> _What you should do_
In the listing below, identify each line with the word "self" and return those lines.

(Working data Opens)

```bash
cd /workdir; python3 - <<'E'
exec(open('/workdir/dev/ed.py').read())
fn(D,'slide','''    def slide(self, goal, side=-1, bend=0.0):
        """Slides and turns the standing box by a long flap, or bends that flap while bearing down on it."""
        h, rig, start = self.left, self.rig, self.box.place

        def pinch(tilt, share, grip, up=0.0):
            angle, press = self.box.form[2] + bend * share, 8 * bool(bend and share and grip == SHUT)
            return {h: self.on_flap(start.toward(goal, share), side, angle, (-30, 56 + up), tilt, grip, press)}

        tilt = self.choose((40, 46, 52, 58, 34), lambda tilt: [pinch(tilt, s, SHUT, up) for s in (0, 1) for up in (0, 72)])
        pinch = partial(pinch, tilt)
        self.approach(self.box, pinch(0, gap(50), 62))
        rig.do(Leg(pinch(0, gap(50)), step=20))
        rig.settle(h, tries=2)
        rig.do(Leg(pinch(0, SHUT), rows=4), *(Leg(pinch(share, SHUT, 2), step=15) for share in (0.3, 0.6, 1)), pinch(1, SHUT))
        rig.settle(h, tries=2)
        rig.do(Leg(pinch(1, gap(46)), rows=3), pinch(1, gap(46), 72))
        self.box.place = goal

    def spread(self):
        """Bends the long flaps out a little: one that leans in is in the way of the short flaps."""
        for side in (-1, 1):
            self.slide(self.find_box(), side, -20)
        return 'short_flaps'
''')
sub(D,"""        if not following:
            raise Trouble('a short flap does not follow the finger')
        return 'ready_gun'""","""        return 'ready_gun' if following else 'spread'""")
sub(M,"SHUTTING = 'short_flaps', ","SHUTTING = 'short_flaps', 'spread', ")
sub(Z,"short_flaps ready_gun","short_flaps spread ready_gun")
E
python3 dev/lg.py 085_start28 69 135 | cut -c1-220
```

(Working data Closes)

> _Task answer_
fn(D,'slide','''    def slide(self, goal, side=-1, bend=0.0):
        h, rig, start = self.left, self.rig, self.box.place
            angle, press = self.box.form[2] + bend * share, 8 * bool(bend and share and grip == SHUT)
            return {h: self.on_flap(start.toward(goal, share), side, angle, (-30, 56 + up), tilt, grip, press)}
        tilt = self.choose((40, 46, 52, 58, 34), lambda tilt: [pinch(tilt, s, SHUT, up) for s in (0, 1) for up in (0, 72)])
        self.approach(self.box, pinch(0, gap(50), 62))
        self.box.place = goal
    def spread(self):
            self.slide(self.find_box(), side, -20)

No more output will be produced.